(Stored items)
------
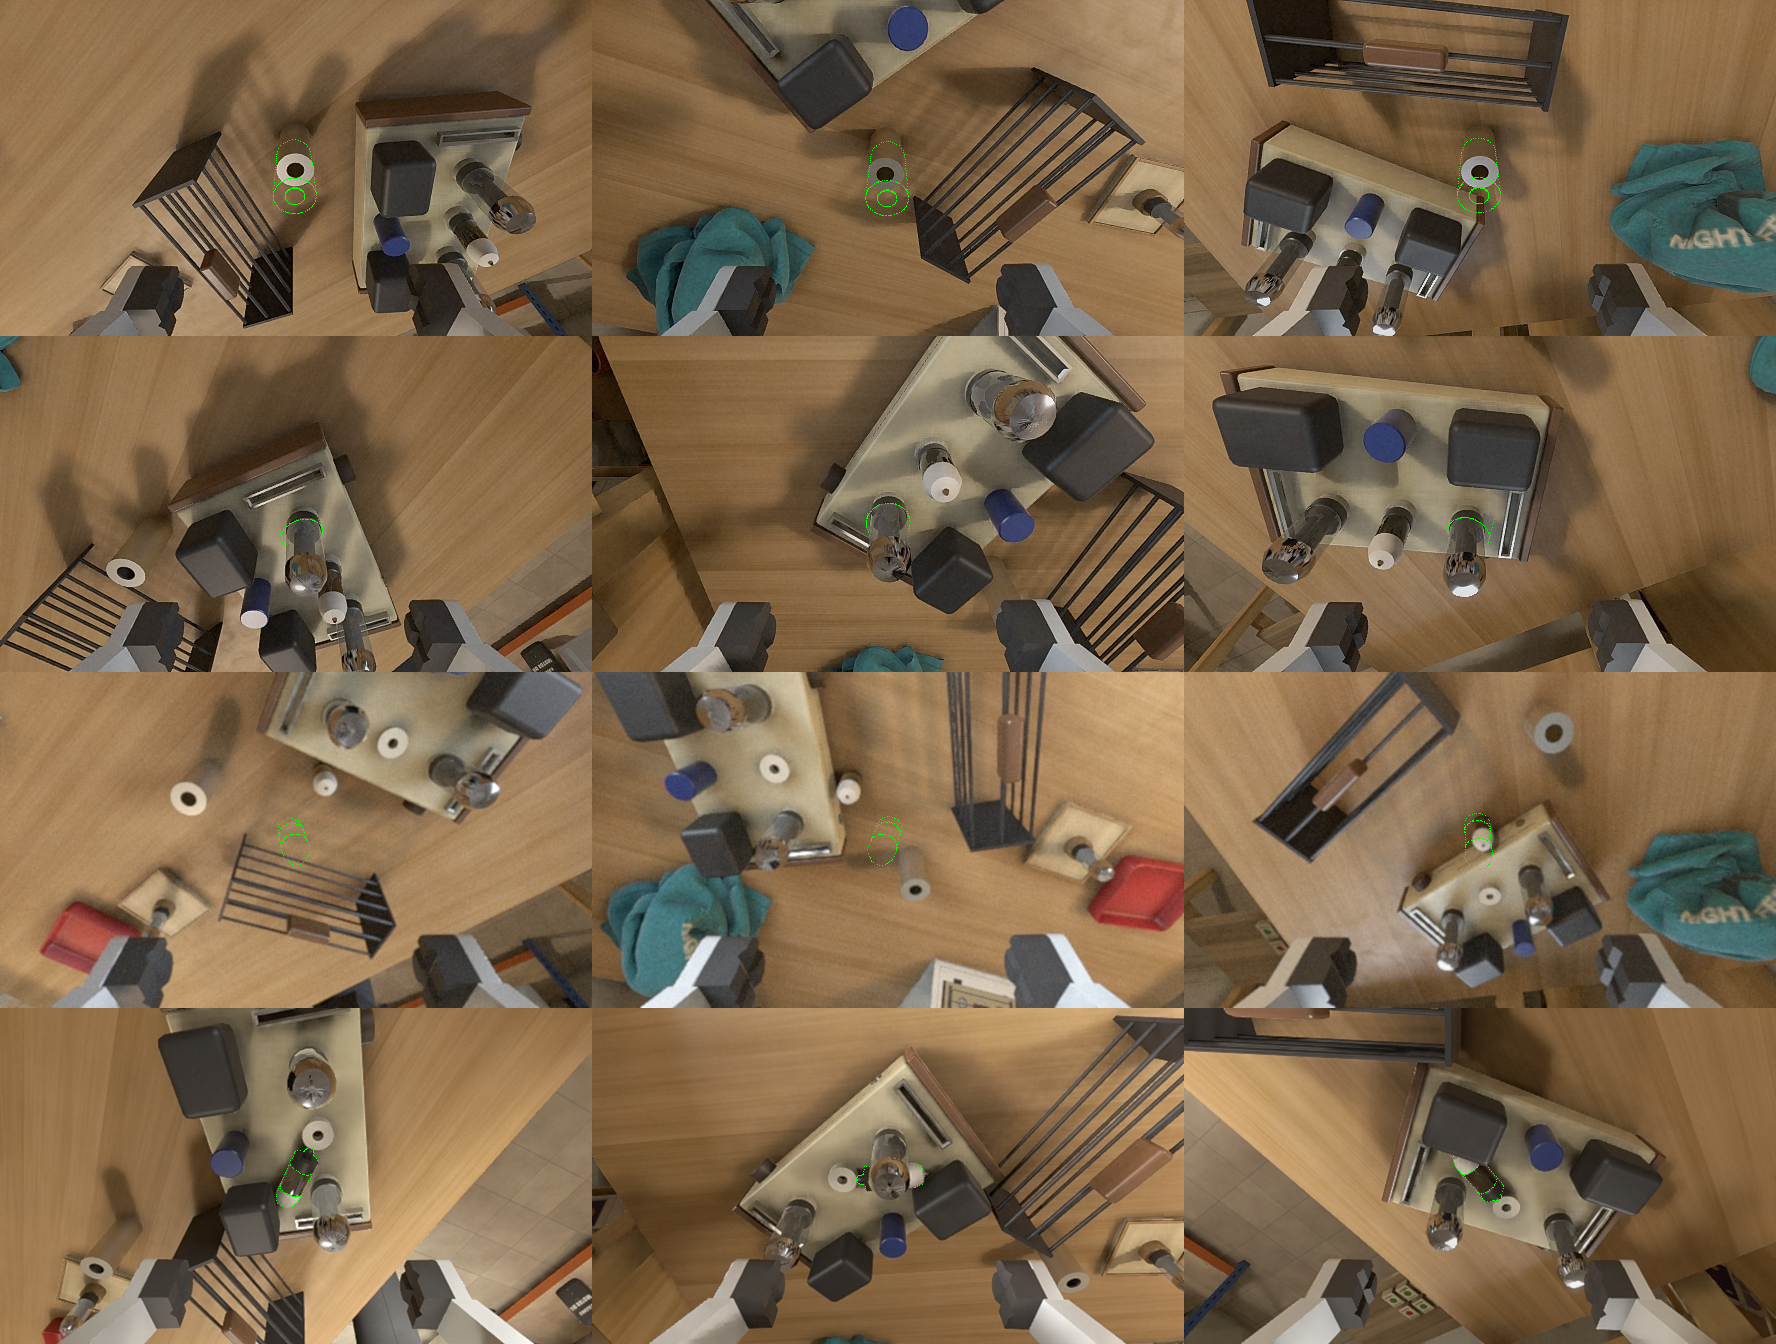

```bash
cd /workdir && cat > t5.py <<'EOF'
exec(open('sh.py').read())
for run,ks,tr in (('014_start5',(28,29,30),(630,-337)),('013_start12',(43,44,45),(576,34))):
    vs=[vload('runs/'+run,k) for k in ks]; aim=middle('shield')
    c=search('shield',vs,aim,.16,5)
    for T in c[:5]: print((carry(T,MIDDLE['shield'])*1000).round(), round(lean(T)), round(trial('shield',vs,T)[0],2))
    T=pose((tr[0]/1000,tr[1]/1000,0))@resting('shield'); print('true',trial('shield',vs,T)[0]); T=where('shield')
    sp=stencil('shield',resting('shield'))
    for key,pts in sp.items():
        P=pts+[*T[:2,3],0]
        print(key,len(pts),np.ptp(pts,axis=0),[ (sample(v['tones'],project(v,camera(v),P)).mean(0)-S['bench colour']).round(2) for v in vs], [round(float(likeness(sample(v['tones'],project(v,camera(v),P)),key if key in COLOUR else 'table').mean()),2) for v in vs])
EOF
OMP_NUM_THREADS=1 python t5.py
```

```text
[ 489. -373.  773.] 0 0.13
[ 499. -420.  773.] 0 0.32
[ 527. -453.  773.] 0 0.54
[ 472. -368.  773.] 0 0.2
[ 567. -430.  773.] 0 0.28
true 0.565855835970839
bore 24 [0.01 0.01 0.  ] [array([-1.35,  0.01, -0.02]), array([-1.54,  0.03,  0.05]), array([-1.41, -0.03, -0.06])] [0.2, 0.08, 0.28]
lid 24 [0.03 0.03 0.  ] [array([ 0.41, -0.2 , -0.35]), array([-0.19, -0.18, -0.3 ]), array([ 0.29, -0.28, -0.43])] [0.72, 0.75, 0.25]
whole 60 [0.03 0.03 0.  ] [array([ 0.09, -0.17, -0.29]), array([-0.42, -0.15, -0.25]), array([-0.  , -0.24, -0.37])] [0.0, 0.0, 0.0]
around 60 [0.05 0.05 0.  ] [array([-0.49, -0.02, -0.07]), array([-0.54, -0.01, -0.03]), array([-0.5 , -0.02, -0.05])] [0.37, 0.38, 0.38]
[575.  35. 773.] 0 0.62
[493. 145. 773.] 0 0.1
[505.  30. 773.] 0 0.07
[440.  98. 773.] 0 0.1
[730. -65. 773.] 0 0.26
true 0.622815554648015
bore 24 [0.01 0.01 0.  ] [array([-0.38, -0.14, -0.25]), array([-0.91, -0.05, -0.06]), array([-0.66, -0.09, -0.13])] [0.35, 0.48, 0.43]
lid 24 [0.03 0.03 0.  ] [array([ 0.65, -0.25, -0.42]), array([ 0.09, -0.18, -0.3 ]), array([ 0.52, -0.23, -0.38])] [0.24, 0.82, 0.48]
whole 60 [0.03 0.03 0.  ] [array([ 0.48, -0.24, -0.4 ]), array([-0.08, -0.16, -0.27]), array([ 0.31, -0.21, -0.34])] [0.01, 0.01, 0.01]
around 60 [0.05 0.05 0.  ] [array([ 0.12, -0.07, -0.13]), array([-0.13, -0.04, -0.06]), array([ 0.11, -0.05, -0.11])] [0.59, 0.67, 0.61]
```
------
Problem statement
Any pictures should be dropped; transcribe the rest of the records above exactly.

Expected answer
```bash
cd /workdir && cat > t5.py <<'EOF'
exec(open('sh.py').read())
for run,ks,tr in (('014_start5',(28,29,30),(630,-337)),('013_start12',(43,44,45),(576,34))):
    vs=[vload('runs/'+run,k) for k in ks]; aim=middle('shield')
    c=search('shield',vs,aim,.16,5)
    for T in c[:5]: print((carry(T,MIDDLE['shield'])*1000).round(), round(lean(T)), round(trial('shield',vs,T)[0],2))
    T=pose((tr[0]/1000,tr[1]/1000,0))@resting('shield'); print('true',trial('shield',vs,T)[0]); T=where('shield')
    sp=stencil('shield',resting('shield'))
    for key,pts in sp.items():
        P=pts+[*T[:2,3],0]
        print(key,len(pts),np.ptp(pts,axis=0),[ (sample(v['tones'],project(v,camera(v),P)).mean(0)-S['bench colour']).round(2) for v in vs], [round(float(likeness(sample(v['tones'],project(v,camera(v),P)),key if key in COLOUR else 'table').mean()),2) for v in vs])
EOF
OMP_NUM_THREADS=1 python t5.py
```

```text
[ 489. -373.  773.] 0 0.13
[ 499. -420.  773.] 0 0.32
[ 527. -453.  773.] 0 0.54
[ 472. -368.  773.] 0 0.2
[ 567. -430.  773.] 0 0.28
true 0.565855835970839
bore 24 [0.01 0.01 0.  ] [array([-1.35,  0.01, -0.02]), array([-1.54,  0.03,  0.05]), array([-1.41, -0.03, -0.06])] [0.2, 0.08, 0.28]
lid 24 [0.03 0.03 0.  ] [array([ 0.41, -0.2 , -0.35]), array([-0.19, -0.18, -0.3 ]), array([ 0.29, -0.28, -0.43])] [0.72, 0.75, 0.25]
whole 60 [0.03 0.03 0.  ] [array([ 0.09, -0.17, -0.29]), array([-0.42, -0.15, -0.25]), array([-0.  , -0.24, -0.37])] [0.0, 0.0, 0.0]
around 60 [0.05 0.05 0.  ] [array([-0.49, -0.02, -0.07]), array([-0.54, -0.01, -0.03]), array([-0.5 , -0.02, -0.05])] [0.37, 0.38, 0.38]
[575.  35. 773.] 0 0.62
[493. 145. 773.] 0 0.1
[505.  30. 773.] 0 0.07
[440.  98. 773.] 0 0.1
[730. -65. 773.] 0 0.26
true 0.622815554648015
bore 24 [0.01 0.01 0.  ] [array([-0.38, -0.14, -0.25]), array([-0.91, -0.05, -0.06]), array([-0.66, -0.09, -0.13])] [0.35, 0.48, 0.43]
lid 24 [0.03 0.03 0.  ] [array([ 0.65, -0.25, -0.42]), array([ 0.09, -0.18, -0.3 ]), array([ 0.52, -0.23, -0.38])] [0.24, 0.82, 0.48]
whole 60 [0.03 0.03 0.  ] [array([ 0.48, -0.24, -0.4 ]), array([-0.08, -0.16, -0.27]), array([ 0.31, -0.21, -0.34])] [0.01, 0.01, 0.01]
around 60 [0.05 0.05 0.  ] [array([ 0.12, -0.07, -0.13]), array([-0.13, -0.04, -0.06]), array([ 0.11, -0.05, -0.11])] [0.59, 0.67, 0.61]
```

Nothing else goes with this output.